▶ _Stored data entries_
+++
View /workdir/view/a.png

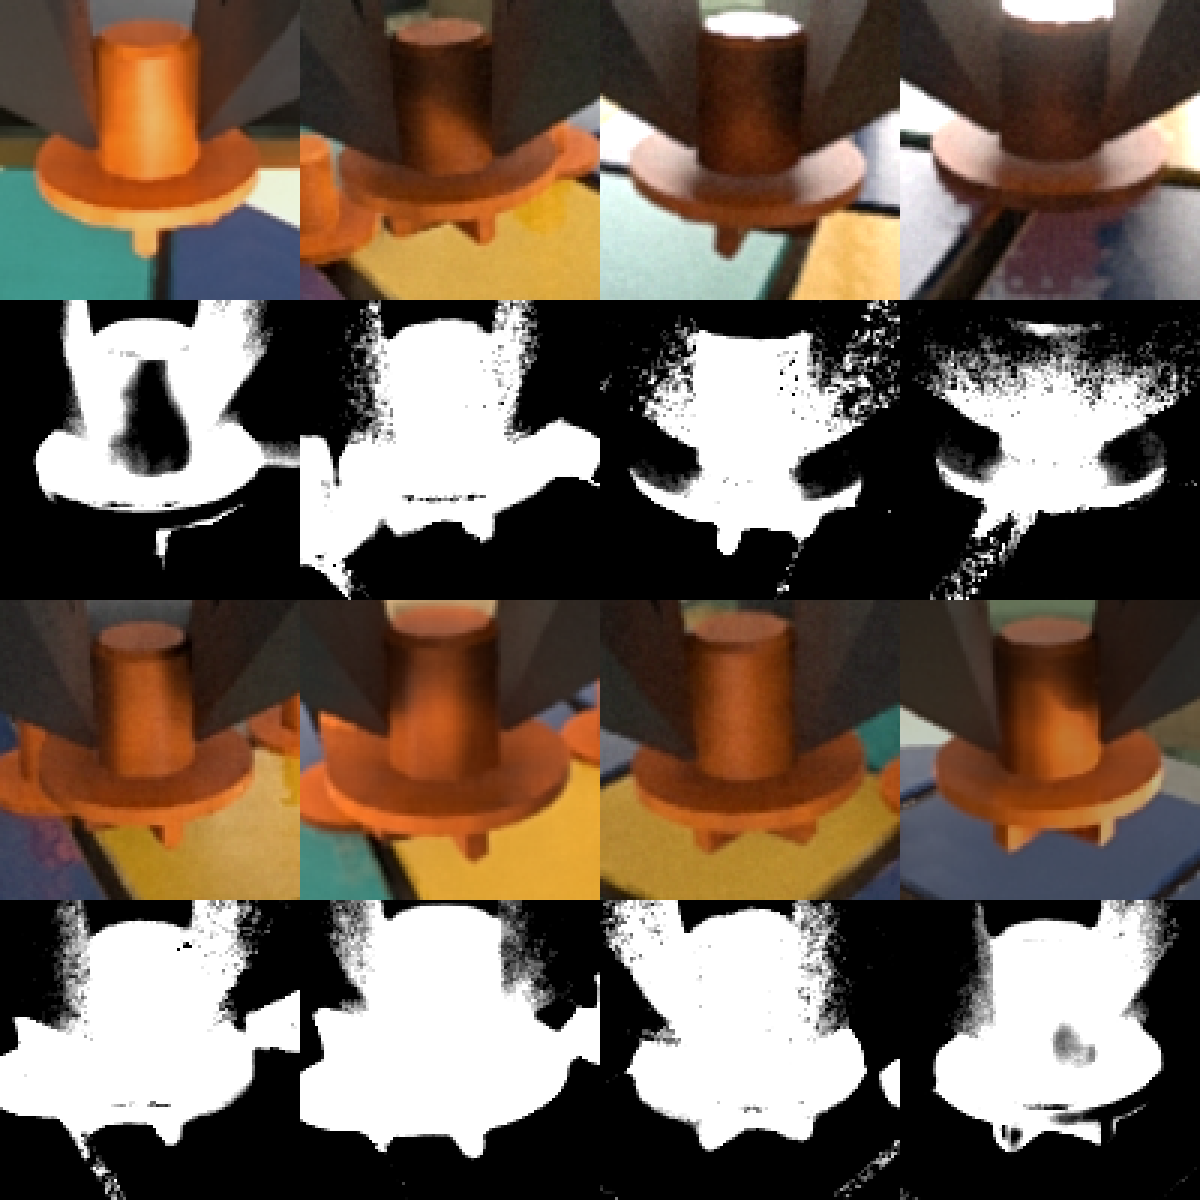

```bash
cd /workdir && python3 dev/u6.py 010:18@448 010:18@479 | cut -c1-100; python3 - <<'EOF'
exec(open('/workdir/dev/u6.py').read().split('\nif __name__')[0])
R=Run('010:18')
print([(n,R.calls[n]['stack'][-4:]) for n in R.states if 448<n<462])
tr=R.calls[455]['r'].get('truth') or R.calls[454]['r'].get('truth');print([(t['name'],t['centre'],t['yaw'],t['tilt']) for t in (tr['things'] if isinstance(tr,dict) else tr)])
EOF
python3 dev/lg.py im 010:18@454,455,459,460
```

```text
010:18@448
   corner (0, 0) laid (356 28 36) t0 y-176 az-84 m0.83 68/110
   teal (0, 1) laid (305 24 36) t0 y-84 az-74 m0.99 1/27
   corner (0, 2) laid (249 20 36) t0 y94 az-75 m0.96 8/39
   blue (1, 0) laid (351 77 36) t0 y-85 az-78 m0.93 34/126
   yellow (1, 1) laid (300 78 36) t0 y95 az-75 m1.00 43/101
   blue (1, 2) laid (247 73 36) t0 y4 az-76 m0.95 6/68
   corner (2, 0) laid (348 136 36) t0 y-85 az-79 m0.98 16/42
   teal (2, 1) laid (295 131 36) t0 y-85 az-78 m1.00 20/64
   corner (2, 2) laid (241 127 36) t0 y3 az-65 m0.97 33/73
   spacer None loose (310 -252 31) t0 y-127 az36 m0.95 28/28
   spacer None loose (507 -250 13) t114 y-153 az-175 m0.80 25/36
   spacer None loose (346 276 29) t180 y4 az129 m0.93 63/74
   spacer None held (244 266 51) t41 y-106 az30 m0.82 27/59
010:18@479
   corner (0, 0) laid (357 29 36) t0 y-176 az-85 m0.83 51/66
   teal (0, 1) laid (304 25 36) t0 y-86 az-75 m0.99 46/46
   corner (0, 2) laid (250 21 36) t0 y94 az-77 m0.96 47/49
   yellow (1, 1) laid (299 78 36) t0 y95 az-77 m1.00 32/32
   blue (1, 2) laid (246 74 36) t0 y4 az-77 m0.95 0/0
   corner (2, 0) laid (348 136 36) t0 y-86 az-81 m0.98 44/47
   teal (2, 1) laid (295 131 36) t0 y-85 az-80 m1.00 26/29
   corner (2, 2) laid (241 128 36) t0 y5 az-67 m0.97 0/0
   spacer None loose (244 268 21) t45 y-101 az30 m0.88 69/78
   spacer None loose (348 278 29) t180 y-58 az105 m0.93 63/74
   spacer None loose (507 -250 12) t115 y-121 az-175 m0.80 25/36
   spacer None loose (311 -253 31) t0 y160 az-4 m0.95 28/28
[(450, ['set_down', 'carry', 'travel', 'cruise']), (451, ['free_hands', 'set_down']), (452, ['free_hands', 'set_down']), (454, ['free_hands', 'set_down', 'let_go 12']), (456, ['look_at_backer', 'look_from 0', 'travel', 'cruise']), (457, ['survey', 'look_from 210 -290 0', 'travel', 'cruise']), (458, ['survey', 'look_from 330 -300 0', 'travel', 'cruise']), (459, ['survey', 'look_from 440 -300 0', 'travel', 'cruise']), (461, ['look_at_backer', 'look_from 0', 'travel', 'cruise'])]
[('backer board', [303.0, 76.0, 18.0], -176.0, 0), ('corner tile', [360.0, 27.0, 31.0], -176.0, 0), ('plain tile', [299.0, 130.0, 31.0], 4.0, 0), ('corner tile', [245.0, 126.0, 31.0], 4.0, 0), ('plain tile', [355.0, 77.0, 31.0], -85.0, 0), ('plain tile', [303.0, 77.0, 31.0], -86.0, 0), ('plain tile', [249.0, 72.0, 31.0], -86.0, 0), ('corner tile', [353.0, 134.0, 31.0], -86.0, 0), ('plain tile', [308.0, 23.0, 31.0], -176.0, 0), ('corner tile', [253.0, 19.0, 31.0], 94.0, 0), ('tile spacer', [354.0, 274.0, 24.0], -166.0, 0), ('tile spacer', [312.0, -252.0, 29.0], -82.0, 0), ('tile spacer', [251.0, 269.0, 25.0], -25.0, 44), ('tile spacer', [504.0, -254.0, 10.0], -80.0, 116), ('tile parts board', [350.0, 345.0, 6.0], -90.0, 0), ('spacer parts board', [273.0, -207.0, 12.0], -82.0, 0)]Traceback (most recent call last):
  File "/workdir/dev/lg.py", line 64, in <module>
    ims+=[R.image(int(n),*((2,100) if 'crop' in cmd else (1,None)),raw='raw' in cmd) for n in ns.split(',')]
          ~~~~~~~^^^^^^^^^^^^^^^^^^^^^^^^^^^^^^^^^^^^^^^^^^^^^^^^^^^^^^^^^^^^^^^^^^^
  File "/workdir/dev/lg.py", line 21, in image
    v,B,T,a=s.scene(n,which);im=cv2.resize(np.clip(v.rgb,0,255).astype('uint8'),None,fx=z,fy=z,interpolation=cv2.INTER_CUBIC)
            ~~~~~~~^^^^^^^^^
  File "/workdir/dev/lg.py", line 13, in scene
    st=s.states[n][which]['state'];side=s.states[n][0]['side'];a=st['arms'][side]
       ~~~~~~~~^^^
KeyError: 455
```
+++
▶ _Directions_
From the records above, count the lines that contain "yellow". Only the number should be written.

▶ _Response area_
2